Bringing real hope to Haiti (or why can’t Haiti be more like Singapore…?)

Published by Christopher Lingle

With brutal regularity, new comes from Haiti that elicits an outpouring of pity.  Now after an endless stream of aftershocks from a massive earthquake that left scores of thousands dead or injured, hapless Haitians are reeling from the destruction.

Before the first tremor shook the earth there to leave scores of thousands dead or injured, Haiti suffered from manmade causes that made it a perpetual “disaster zone”. When not being ravaged by nature, Haiti has been beset by relentless criminal activities or endless political corruption & infighting.

As soon as news filtered out about the catastrophic event, international aid agencies & NGOs began to descend on the shattered tropical isle.
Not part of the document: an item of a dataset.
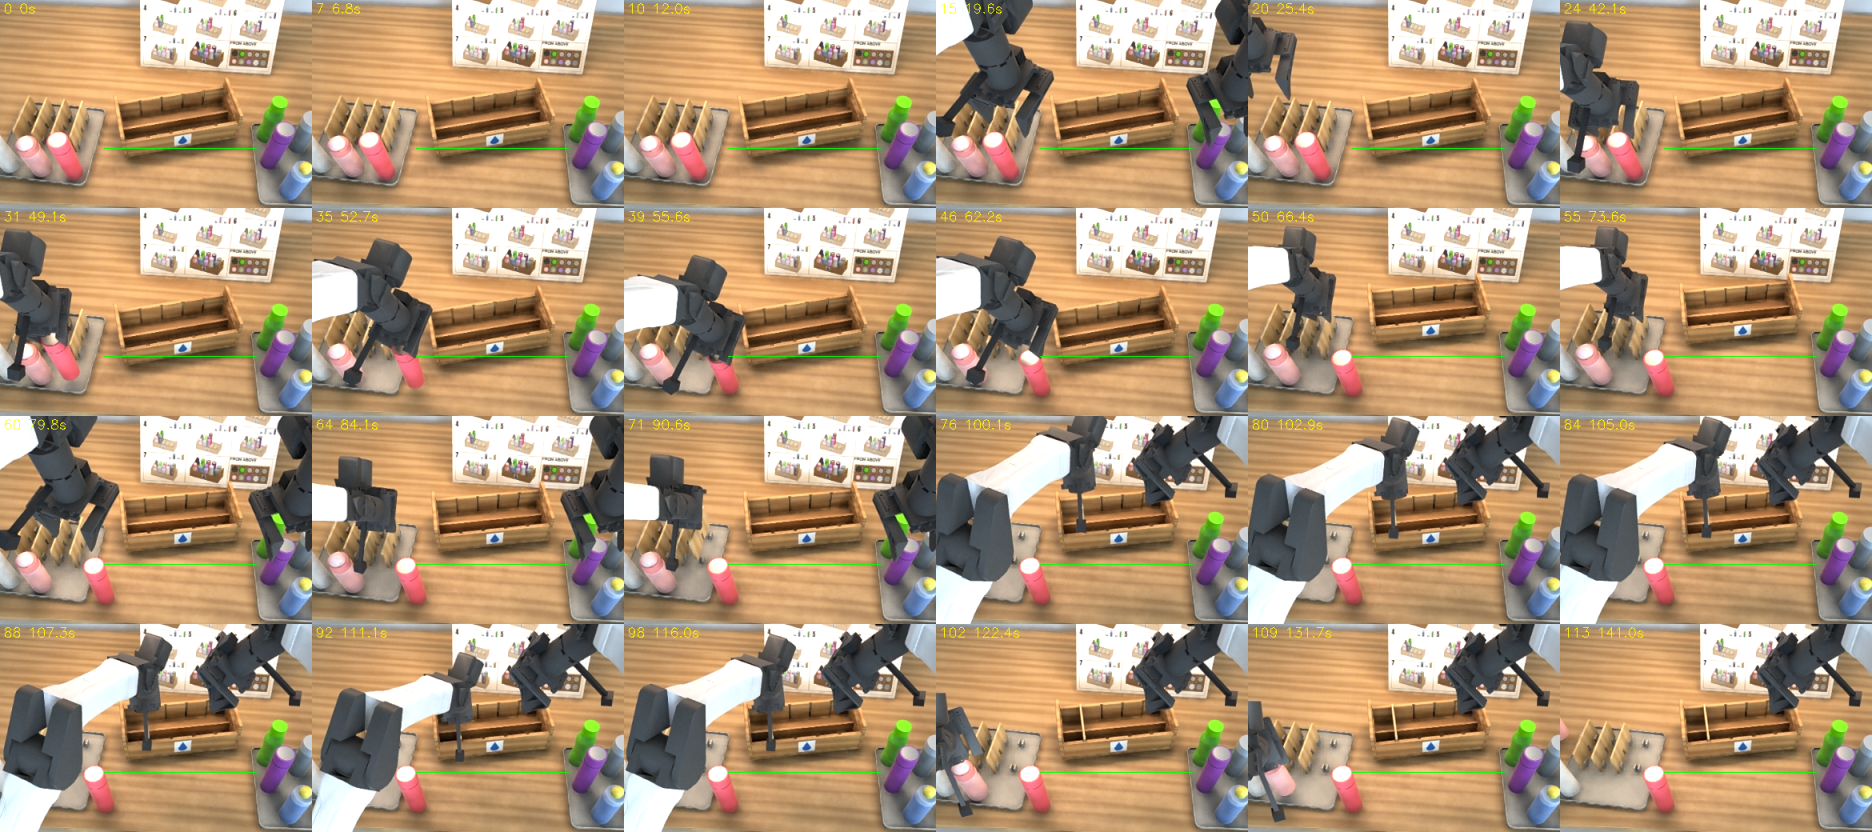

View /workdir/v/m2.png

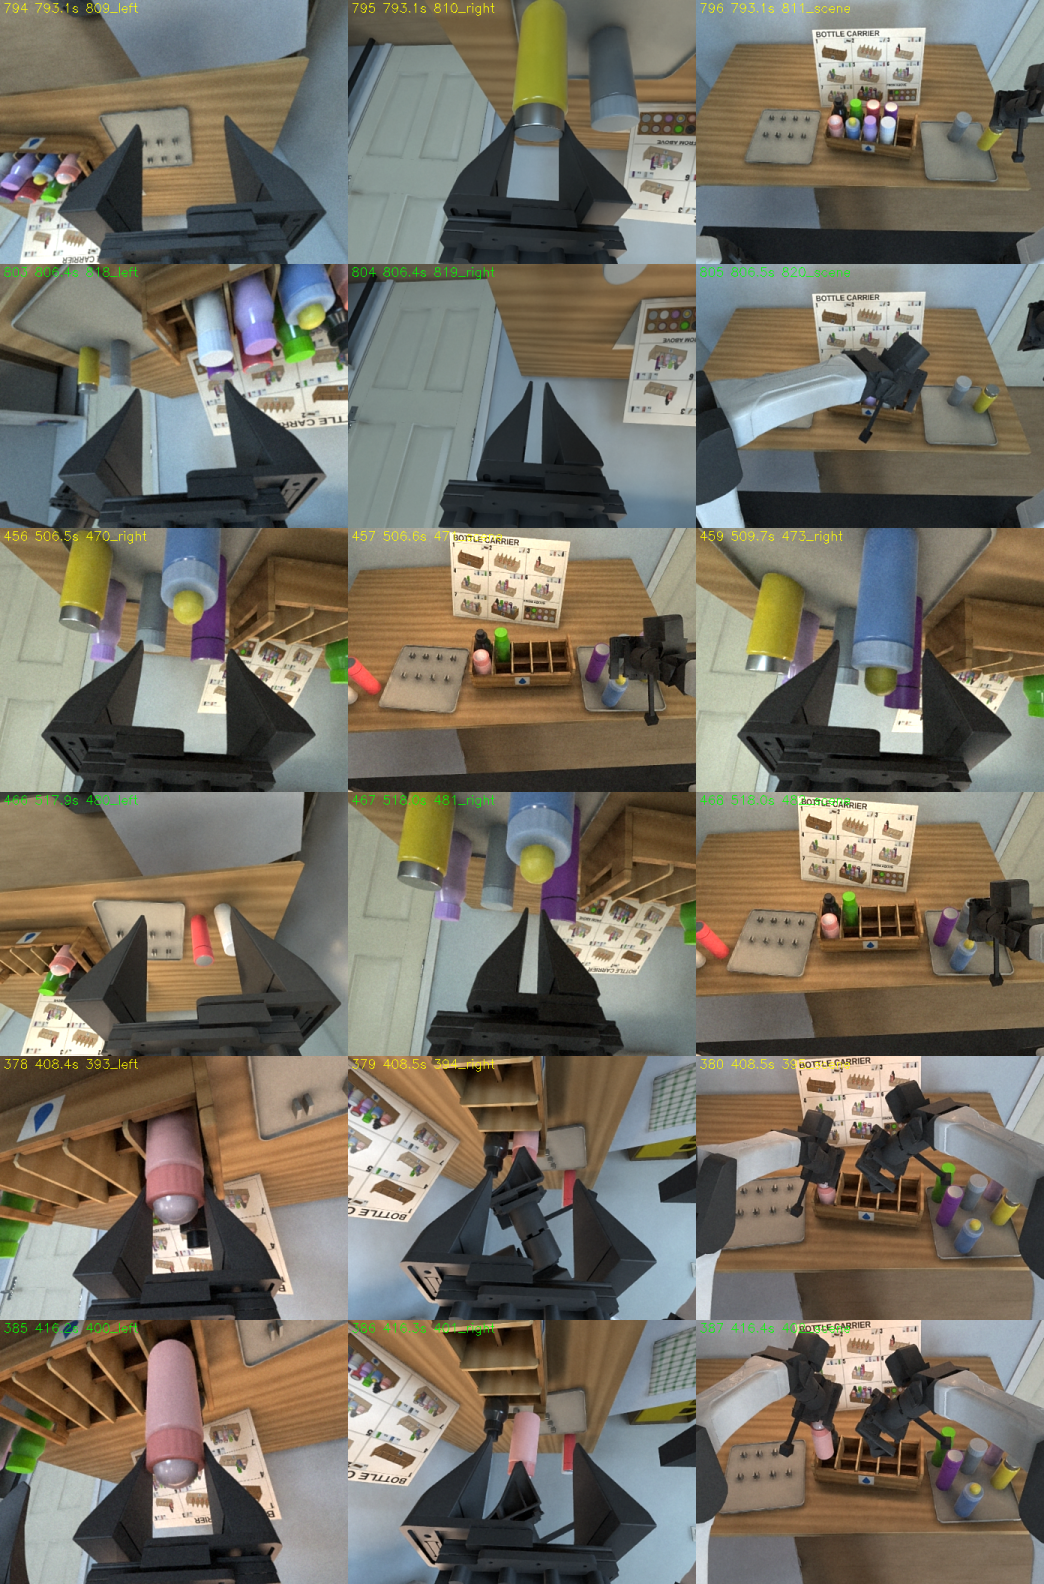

Unfortunately, the efforts of do-gooders & opportunists are unlikely to bring long-term benefits to Haiti.

Fortunately, the “software” that should be introduced to Haiti to bring sustainable recovery is quite simple & shovel-ready. Unfortunately, it is unlikely to be in the toolkits of erstwhile aid workers or their supporting institutions.

Clues for what Haiti needed and needs now more than ever can be found in the most important books on public policy from the late-20th Century. In “The Mystery of Capital: Why Capitalism Triumphs in the West and Fails Everywhere Else”, Hernando De Soto showed how Haiti & other failed economies suffer from a lack of property rights that undermine the operation of markets.

While codifying property rights would take a long time, immediate benefits could come by declaring the entire country a duty-free port with zero income taxes. This would transform the country overnight, especially if combined with a stated commitment of protecting private property.

There is no secret behind the successes of Singapore and other Asian “tiger” or “dragon” economies. Markets work best when supported by “institutional infrastructure” based on the Rule of Law that establishes & protects both property & contracts.

While Haiti may continue to be buffeted by onslaughts of nature, Haitians can better cope with it all if they can become richer within a market economy.

Spontaneous observations to promote human justice

Published by Christopher Lingle

“Every individual necessarily labors to render the annual revenue of society as great as he can. He generally neither intends to promote the public interest, nor knows how much he is promoting it. He intends only his own gain, & he is, in this, as in many other cases, led by an invisible hand to promote an end which was not part of his intention.”

Adam Smith (Wealth of Nations)

Inaugural comments & opening salvos arising from peripatetic peregrinations in a global search for truth, justice, individual rights & freedom….

While entries to this blog might emanate from any location in the world, its heart & soul will reside in Universidad Francisco Marroquín (UFM) in “la zona viva” of Guatemala City. No other university in the world has a clearer institutional commitment to promoting individual freedom than UFM. (“The mission of Universidad Francisco Marroquín is to teach and disseminate the ethical, legal and economic principles of a society of free and responsible persons.”)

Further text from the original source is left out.